Avant de poser un parquet ou un stratifié
C’est ici que la patience est la plus critique. Le bois et les matériaux dérivés sont extrêmement sensibles à l’humidité résiduelle. Un support insuffisamment sec peut provoquer gonflement, gauchissement ou soulèvement des lames en quelques semaines.
Il faut attendre un séchage complet, soit un minimum de 7 jours pour une épaisseur standard, et idéalement mesurer l’humidité résiduelle avant de se lancer.
Avant de poser du vinyle, PVC ou lino
Ces revêtements en rouleaux ou en dalles constituent le cas le plus exigeant. Leur imperméabilité totale emprisonne toute humidité résiduelle sous le sol, ce qui peut créer des cloques, des décollements ou des moisissures à terme. Les fabricants recommandent généralement un taux d’humidité résiduelle inférieur à 3 % avant pose. Pour y parvenir, il faut souvent attendre entre 5 et 10 jours selon l’épaisseur et les conditions.
Comment vérifier que le ragréage est vraiment sec
Le test le plus simple et le plus fiable est le test du film plastique. Il consiste à coller hermétiquement un carré de polyane de 50 cm de côté sur le sol avec du scotch de peintre, puis à attendre 24 heures. Si de la condensation apparaît sous le film au bout de ce délai, le ragréage contient encore trop d’humidité pour être recouvert.
Pour une vérification précise, un hygromètre de chantier permet de mesurer le taux d’humidité résiduelle du support. C’est l’outil de référence des poseurs de parquet professionnels. Le seuil acceptable varie selon le revêtement, mais se situe généralement entre 2 % et 4 % selon les préconisations des fabricants.

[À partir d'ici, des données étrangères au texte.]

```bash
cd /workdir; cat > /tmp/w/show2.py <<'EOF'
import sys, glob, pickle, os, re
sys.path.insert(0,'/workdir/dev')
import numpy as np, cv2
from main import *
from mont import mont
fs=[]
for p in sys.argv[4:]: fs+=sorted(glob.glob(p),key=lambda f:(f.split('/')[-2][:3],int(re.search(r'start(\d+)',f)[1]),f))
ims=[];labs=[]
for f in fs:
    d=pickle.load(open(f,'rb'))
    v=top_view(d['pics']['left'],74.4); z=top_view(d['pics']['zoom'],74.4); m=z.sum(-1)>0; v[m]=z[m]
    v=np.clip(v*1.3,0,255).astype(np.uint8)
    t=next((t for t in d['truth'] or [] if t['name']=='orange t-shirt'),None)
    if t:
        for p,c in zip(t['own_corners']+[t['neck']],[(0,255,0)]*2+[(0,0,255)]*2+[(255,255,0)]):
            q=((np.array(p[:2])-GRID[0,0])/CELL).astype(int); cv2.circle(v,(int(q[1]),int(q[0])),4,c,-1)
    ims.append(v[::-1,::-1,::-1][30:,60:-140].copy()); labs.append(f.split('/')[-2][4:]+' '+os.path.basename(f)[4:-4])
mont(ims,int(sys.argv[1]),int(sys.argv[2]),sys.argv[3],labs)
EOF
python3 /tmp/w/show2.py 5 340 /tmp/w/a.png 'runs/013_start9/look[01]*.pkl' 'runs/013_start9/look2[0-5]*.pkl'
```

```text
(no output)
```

À l’œil, un ragréage sec présente une teinte homogène, sans zones plus foncées qui trahiraient une humidité persistante. Les zones humides restent visiblement plus grises que les zones sèches.
Les erreurs qui coûtent cher
Poser un revêtement trop tôt est évidemment la première d’entre elles, mais d’autres pièges existent. Chauffer la pièce à plus de 25°C pour accélérer le séchage crée des contraintes thermiques dans la masse encore fragile. Fermer hermétiquement la pièce dès le coulage empêche l’évaporation et rallonge le délai global.
Omettre le primaire d’accrochage sur certains supports (carrelage existant, béton lisse, bois) est une autre erreur fréquente. Ce produit améliore l’adhérence et régule l’absorption du support, ce qui contribue indirectement à un séchage plus homogène.
Enfin, appliquer le ragréage en épaisseur irrégulière garantit un séchage non uniforme : les zones épaisses restent humides bien après que les zones fines sont sèches, ce qui complique considérablement la décision de poser le revêtement.